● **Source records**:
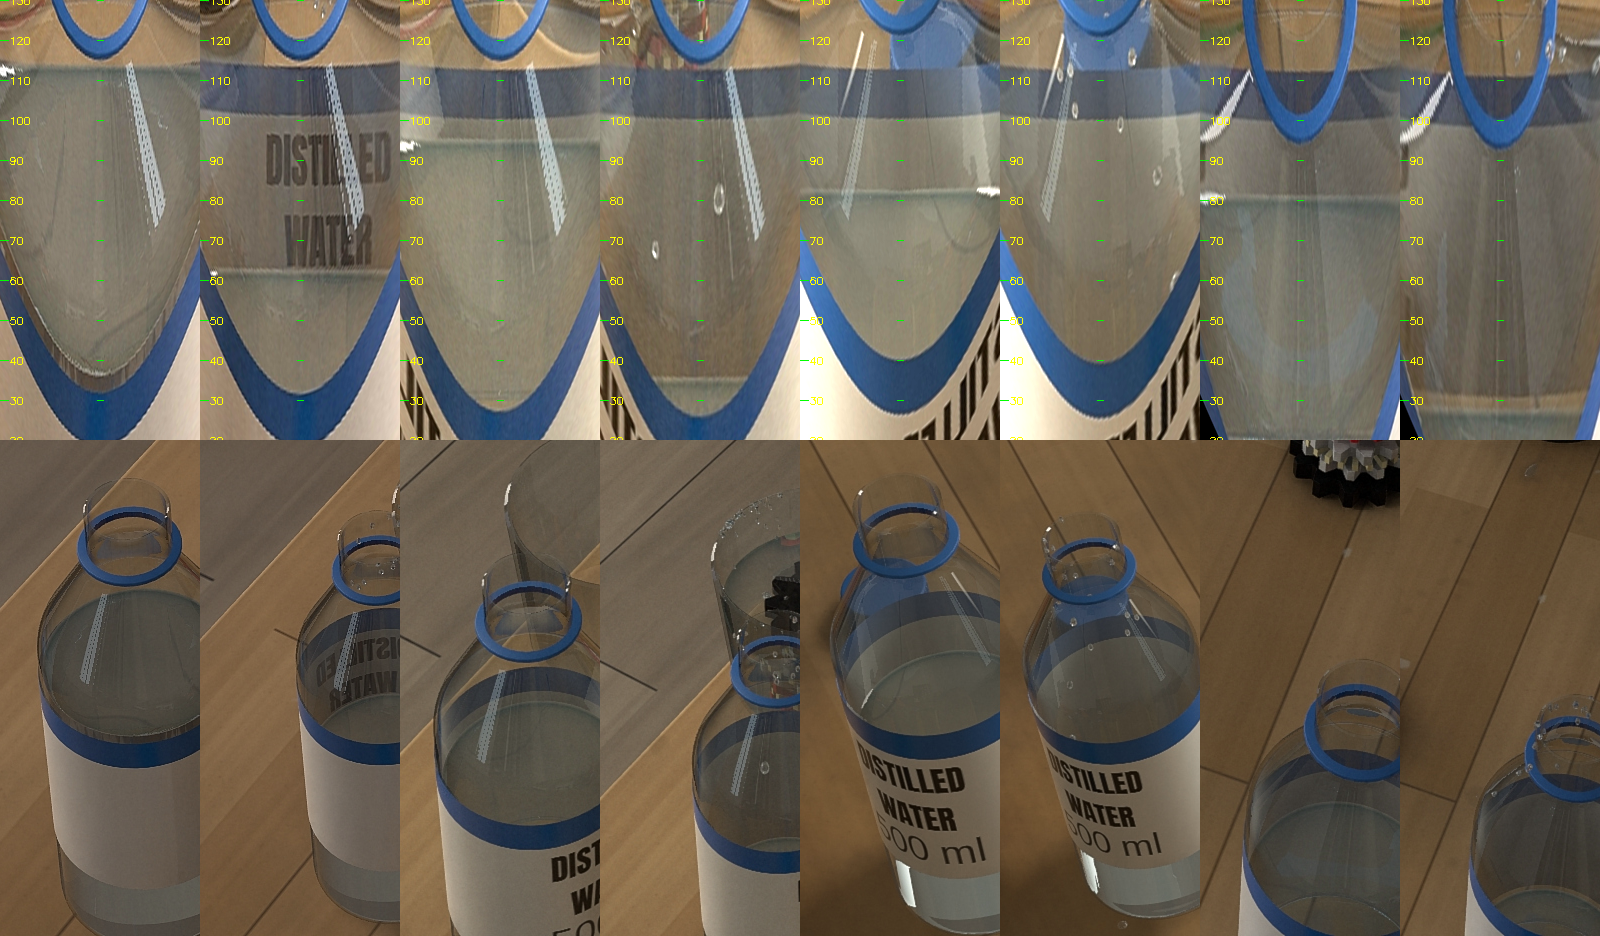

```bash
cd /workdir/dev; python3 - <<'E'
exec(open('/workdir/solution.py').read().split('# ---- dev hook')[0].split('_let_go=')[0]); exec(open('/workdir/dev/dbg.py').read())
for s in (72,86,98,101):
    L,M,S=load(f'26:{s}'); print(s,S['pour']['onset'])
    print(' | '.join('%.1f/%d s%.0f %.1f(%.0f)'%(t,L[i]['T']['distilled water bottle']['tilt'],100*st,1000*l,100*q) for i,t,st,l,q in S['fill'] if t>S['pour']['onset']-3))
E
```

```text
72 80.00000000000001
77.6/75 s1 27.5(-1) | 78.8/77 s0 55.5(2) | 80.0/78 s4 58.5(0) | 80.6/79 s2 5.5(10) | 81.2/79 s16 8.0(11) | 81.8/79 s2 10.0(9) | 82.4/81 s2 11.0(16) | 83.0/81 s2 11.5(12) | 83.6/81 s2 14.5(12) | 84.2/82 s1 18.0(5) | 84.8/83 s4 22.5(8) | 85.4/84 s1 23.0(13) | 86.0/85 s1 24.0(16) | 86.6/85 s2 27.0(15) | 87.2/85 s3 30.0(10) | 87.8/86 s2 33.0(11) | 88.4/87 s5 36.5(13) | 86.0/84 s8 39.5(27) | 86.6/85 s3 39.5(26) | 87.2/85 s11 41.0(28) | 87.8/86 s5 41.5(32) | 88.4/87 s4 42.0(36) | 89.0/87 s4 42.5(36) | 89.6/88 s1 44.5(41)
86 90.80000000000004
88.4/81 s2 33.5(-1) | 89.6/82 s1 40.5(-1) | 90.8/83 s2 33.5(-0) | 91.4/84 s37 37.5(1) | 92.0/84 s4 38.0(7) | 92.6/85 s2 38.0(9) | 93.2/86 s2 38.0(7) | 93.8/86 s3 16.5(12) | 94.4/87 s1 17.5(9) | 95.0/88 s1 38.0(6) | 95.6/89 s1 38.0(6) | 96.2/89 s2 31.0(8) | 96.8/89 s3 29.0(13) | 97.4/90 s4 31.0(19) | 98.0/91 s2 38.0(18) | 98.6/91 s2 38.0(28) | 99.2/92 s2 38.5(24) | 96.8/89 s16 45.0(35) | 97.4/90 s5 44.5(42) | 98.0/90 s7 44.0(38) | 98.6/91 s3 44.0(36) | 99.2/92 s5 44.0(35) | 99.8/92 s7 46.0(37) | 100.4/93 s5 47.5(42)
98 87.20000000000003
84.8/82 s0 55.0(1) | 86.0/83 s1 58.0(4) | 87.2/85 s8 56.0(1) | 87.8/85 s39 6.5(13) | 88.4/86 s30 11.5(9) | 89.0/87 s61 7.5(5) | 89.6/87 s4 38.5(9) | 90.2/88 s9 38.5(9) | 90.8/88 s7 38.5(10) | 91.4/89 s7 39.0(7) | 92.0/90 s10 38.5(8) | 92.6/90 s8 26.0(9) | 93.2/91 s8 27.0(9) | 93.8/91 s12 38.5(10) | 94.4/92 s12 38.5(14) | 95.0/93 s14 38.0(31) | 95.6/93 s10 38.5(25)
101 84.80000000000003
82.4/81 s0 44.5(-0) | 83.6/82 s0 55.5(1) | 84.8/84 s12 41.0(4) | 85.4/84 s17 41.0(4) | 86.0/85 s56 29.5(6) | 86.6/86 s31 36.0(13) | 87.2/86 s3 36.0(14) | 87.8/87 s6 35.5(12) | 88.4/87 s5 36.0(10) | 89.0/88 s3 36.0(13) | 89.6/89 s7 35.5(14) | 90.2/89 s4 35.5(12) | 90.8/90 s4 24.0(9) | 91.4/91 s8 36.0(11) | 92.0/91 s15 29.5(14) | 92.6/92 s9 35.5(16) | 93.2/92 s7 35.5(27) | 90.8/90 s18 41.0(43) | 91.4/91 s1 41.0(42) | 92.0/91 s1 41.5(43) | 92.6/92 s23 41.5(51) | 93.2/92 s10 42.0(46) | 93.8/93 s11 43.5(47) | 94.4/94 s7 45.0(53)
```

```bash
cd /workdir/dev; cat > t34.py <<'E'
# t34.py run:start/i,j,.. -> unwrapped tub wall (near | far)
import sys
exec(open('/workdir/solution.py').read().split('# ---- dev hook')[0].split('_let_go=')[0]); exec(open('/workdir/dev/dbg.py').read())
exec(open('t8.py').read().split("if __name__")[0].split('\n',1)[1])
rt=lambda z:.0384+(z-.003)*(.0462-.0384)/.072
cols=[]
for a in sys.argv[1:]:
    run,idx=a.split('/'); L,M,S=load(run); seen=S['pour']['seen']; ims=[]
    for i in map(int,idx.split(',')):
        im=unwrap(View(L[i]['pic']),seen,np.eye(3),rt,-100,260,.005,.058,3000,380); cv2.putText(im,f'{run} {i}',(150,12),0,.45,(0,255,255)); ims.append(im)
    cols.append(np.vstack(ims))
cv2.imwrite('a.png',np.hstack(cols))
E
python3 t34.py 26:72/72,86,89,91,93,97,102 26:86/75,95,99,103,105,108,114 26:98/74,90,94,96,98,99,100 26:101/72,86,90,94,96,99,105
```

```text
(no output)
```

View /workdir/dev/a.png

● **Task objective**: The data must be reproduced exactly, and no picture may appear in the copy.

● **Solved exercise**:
```bash
cd /workdir/dev; python3 - <<'E'
exec(open('/workdir/solution.py').read().split('# ---- dev hook')[0].split('_let_go=')[0]); exec(open('/workdir/dev/dbg.py').read())
for s in (72,86,98,101):
    L,M,S=load(f'26:{s}'); print(s,S['pour']['onset'])
    print(' | '.join('%.1f/%d s%.0f %.1f(%.0f)'%(t,L[i]['T']['distilled water bottle']['tilt'],100*st,1000*l,100*q) for i,t,st,l,q in S['fill'] if t>S['pour']['onset']-3))
E
```

```text
72 80.00000000000001
77.6/75 s1 27.5(-1) | 78.8/77 s0 55.5(2) | 80.0/78 s4 58.5(0) | 80.6/79 s2 5.5(10) | 81.2/79 s16 8.0(11) | 81.8/79 s2 10.0(9) | 82.4/81 s2 11.0(16) | 83.0/81 s2 11.5(12) | 83.6/81 s2 14.5(12) | 84.2/82 s1 18.0(5) | 84.8/83 s4 22.5(8) | 85.4/84 s1 23.0(13) | 86.0/85 s1 24.0(16) | 86.6/85 s2 27.0(15) | 87.2/85 s3 30.0(10) | 87.8/86 s2 33.0(11) | 88.4/87 s5 36.5(13) | 86.0/84 s8 39.5(27) | 86.6/85 s3 39.5(26) | 87.2/85 s11 41.0(28) | 87.8/86 s5 41.5(32) | 88.4/87 s4 42.0(36) | 89.0/87 s4 42.5(36) | 89.6/88 s1 44.5(41)
86 90.80000000000004
88.4/81 s2 33.5(-1) | 89.6/82 s1 40.5(-1) | 90.8/83 s2 33.5(-0) | 91.4/84 s37 37.5(1) | 92.0/84 s4 38.0(7) | 92.6/85 s2 38.0(9) | 93.2/86 s2 38.0(7) | 93.8/86 s3 16.5(12) | 94.4/87 s1 17.5(9) | 95.0/88 s1 38.0(6) | 95.6/89 s1 38.0(6) | 96.2/89 s2 31.0(8) | 96.8/89 s3 29.0(13) | 97.4/90 s4 31.0(19) | 98.0/91 s2 38.0(18) | 98.6/91 s2 38.0(28) | 99.2/92 s2 38.5(24) | 96.8/89 s16 45.0(35) | 97.4/90 s5 44.5(42) | 98.0/90 s7 44.0(38) | 98.6/91 s3 44.0(36) | 99.2/92 s5 44.0(35) | 99.8/92 s7 46.0(37) | 100.4/93 s5 47.5(42)
98 87.20000000000003
84.8/82 s0 55.0(1) | 86.0/83 s1 58.0(4) | 87.2/85 s8 56.0(1) | 87.8/85 s39 6.5(13) | 88.4/86 s30 11.5(9) | 89.0/87 s61 7.5(5) | 89.6/87 s4 38.5(9) | 90.2/88 s9 38.5(9) | 90.8/88 s7 38.5(10) | 91.4/89 s7 39.0(7) | 92.0/90 s10 38.5(8) | 92.6/90 s8 26.0(9) | 93.2/91 s8 27.0(9) | 93.8/91 s12 38.5(10) | 94.4/92 s12 38.5(14) | 95.0/93 s14 38.0(31) | 95.6/93 s10 38.5(25)
101 84.80000000000003
82.4/81 s0 44.5(-0) | 83.6/82 s0 55.5(1) | 84.8/84 s12 41.0(4) | 85.4/84 s17 41.0(4) | 86.0/85 s56 29.5(6) | 86.6/86 s31 36.0(13) | 87.2/86 s3 36.0(14) | 87.8/87 s6 35.5(12) | 88.4/87 s5 36.0(10) | 89.0/88 s3 36.0(13) | 89.6/89 s7 35.5(14) | 90.2/89 s4 35.5(12) | 90.8/90 s4 24.0(9) | 91.4/91 s8 36.0(11) | 92.0/91 s15 29.5(14) | 92.6/92 s9 35.5(16) | 93.2/92 s7 35.5(27) | 90.8/90 s18 41.0(43) | 91.4/91 s1 41.0(42) | 92.0/91 s1 41.5(43) | 92.6/92 s23 41.5(51) | 93.2/92 s10 42.0(46) | 93.8/93 s11 43.5(47) | 94.4/94 s7 45.0(53)
```

```bash
cd /workdir/dev; cat > t34.py <<'E'
# t34.py run:start/i,j,.. -> unwrapped tub wall (near | far)
import sys
exec(open('/workdir/solution.py').read().split('# ---- dev hook')[0].split('_let_go=')[0]); exec(open('/workdir/dev/dbg.py').read())
exec(open('t8.py').read().split("if __name__")[0].split('\n',1)[1])
rt=lambda z:.0384+(z-.003)*(.0462-.0384)/.072
cols=[]
for a in sys.argv[1:]:
    run,idx=a.split('/'); L,M,S=load(run); seen=S['pour']['seen']; ims=[]
    for i in map(int,idx.split(',')):
        im=unwrap(View(L[i]['pic']),seen,np.eye(3),rt,-100,260,.005,.058,3000,380); cv2.putText(im,f'{run} {i}',(150,12),0,.45,(0,255,255)); ims.append(im)
    cols.append(np.vstack(ims))
cv2.imwrite('a.png',np.hstack(cols))
E
python3 t34.py 26:72/72,86,89,91,93,97,102 26:86/75,95,99,103,105,108,114 26:98/74,90,94,96,98,99,100 26:101/72,86,90,94,96,99,105
```

```text
(no output)
```

View /workdir/dev/a.png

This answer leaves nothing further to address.